Twenty years ago, AT Forum published an interview with Vincent P. Dole, MD, about his vision for methadone maintenance treatment (MMT). The interview was full of hope that methadone treatment would be better accepted in coming years. But in the past two decades, little has changed, and he would have been disappointed.

19 Aug 2015

Dr. Dole’s hope was that the younger generation of physicians would be better educated about MMT, easing access to treatment and doing away with the stigma associated with medication-assisted treatment for opioid addiction.
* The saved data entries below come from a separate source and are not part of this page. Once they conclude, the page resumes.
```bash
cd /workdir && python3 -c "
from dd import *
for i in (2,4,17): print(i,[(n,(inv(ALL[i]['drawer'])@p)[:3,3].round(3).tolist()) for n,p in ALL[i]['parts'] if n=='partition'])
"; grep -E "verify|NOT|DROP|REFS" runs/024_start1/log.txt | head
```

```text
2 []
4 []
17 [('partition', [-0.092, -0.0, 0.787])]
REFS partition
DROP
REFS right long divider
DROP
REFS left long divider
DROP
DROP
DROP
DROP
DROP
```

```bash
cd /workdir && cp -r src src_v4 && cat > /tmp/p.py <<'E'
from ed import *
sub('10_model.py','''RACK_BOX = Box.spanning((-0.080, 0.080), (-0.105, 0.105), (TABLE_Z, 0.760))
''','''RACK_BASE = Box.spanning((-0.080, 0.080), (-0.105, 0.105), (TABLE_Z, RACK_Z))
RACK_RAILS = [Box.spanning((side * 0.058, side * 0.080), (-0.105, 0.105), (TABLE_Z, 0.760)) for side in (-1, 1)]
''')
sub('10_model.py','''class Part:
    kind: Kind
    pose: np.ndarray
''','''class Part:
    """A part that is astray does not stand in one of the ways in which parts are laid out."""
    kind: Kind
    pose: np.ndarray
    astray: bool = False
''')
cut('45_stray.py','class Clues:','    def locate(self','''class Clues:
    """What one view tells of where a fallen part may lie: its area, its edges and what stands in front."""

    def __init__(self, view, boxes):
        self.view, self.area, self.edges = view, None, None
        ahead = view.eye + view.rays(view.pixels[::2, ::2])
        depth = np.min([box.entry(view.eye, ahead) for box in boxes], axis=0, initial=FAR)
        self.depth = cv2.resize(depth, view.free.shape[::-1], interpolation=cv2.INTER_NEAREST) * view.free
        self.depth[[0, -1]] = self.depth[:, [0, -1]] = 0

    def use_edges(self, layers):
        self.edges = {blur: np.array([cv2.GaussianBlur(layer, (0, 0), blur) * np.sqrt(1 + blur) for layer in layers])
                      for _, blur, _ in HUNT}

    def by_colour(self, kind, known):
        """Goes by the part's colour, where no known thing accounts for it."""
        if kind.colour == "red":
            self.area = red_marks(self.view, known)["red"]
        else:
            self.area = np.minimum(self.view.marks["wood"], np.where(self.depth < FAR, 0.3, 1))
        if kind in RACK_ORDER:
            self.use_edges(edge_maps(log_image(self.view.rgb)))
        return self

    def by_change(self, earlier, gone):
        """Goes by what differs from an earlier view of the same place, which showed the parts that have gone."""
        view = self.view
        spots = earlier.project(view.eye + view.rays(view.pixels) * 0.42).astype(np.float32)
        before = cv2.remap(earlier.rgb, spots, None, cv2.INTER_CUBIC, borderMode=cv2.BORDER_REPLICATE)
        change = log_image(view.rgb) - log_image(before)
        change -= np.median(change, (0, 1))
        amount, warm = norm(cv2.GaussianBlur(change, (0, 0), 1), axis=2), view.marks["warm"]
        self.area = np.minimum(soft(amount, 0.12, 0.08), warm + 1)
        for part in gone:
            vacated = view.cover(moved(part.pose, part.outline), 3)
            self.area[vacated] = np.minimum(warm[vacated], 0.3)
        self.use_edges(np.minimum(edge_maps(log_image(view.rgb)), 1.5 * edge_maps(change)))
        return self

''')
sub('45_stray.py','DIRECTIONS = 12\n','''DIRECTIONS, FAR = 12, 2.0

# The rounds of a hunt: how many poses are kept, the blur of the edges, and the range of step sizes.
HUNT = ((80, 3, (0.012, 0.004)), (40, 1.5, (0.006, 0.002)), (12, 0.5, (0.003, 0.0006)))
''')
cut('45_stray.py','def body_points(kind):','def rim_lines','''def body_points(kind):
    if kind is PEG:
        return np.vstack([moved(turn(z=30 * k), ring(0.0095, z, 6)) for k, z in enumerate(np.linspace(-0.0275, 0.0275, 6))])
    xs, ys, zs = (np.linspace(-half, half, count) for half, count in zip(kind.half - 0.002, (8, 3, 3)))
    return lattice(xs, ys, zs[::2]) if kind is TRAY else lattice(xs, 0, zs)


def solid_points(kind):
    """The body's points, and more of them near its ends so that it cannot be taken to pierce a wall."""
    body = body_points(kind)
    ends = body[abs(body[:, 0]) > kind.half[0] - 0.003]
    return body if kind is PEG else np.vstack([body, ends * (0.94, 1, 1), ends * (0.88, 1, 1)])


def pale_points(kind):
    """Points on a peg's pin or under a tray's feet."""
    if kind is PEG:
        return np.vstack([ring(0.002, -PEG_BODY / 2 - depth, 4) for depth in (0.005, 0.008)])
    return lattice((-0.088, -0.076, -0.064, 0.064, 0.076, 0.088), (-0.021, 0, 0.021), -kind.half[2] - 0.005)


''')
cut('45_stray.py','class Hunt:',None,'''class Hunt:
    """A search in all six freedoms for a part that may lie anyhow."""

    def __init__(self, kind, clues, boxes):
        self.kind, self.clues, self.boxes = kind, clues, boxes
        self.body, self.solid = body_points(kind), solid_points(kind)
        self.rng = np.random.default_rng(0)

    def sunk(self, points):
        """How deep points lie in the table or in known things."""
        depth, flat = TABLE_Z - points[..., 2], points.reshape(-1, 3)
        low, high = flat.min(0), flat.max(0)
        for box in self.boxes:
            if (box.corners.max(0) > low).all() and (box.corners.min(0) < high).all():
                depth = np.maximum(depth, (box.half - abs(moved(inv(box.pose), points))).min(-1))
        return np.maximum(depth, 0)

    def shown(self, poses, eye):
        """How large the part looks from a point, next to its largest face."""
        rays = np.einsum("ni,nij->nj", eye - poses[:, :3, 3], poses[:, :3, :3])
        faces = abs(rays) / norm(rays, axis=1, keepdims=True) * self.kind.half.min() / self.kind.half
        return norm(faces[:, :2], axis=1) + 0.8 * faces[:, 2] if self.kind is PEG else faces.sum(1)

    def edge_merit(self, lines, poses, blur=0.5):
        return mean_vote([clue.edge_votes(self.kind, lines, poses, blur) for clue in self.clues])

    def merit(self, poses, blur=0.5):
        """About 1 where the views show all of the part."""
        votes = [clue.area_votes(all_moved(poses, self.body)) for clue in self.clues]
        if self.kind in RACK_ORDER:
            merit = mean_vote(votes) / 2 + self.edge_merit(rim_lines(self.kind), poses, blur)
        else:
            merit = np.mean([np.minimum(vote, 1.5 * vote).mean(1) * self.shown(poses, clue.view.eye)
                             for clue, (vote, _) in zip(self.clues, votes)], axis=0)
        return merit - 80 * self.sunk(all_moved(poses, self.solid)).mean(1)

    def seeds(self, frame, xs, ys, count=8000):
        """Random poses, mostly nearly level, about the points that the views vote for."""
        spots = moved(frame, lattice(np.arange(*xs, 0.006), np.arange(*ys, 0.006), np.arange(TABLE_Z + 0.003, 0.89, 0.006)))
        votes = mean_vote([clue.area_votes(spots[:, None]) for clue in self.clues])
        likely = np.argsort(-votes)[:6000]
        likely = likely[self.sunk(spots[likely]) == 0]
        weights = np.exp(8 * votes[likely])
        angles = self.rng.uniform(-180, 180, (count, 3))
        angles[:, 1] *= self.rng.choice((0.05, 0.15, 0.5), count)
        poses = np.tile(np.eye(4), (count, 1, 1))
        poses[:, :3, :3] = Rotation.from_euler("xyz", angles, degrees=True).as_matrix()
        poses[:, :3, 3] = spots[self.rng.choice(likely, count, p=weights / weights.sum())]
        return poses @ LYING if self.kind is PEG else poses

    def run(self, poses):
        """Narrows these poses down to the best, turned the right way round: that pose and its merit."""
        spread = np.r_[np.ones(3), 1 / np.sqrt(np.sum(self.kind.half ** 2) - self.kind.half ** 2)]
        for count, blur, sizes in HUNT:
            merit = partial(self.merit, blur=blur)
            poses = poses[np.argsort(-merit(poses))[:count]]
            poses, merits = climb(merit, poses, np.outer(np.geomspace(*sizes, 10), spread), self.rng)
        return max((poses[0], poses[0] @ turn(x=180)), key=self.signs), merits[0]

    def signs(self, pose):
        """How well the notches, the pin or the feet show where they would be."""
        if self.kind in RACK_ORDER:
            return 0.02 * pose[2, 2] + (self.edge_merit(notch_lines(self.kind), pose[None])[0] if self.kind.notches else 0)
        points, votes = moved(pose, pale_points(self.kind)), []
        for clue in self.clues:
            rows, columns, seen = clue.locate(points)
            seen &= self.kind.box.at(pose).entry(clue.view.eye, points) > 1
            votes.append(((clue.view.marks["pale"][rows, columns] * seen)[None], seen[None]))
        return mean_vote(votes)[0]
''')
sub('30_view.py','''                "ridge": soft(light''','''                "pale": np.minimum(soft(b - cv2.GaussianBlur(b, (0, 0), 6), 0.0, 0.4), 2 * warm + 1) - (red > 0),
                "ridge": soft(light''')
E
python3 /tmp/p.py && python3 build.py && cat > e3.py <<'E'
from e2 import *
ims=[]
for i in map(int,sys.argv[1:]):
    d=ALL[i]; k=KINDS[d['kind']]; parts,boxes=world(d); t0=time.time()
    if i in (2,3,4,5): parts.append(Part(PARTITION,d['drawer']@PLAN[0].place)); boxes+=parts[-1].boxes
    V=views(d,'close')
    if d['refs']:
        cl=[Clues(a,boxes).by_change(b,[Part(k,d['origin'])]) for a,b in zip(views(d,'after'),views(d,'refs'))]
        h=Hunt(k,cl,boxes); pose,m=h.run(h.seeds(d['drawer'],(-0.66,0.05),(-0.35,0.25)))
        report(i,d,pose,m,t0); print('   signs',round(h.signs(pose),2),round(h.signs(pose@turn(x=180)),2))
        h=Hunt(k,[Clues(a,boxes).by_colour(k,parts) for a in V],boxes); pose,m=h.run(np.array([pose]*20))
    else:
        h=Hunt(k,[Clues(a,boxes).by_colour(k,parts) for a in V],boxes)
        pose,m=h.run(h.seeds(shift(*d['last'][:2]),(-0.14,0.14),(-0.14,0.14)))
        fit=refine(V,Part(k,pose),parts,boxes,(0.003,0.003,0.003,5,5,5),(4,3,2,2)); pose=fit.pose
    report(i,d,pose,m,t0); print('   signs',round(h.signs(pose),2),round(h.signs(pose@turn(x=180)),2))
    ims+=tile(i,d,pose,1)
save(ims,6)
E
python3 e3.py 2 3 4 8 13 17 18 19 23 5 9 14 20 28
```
Heroin addiction came to the attention of Dr. Dole, a researcher at The Rockefeller Institute for Medical Research in New York City, in the early 1960s. (In 1965 the Institute became The Rockefeller University.) Unlike the prevailing viewpoint, which was that addiction was a criminal behaviour issue, or at best a lack of willpower, Dr. Dole proceeded upon the assumption that addiction is a disease. He changed the focus of his laboratory from obesity to heroin addiction, and looked at new pharmacological approaches to heroin addiction.

Depressed Person

In 1963 Dr. Dole recruited psychiatrist Marie Nyswander, MD, who later became his wife, and clinical investigator Mary Jeanne Kreek, MD, and the next year, they started studying heroin addicts. Within six months they established that methadone, a synthetic opioid that had been used for short-term detoxification in a few clinics, could be used as a maintenance medication. Their studies showed that methadone is long-acting, prevents withdrawal symptoms, and relieves craving, while at the same time—at appropriate dosages—blocking the effects of euphoria from heroin and other opioids.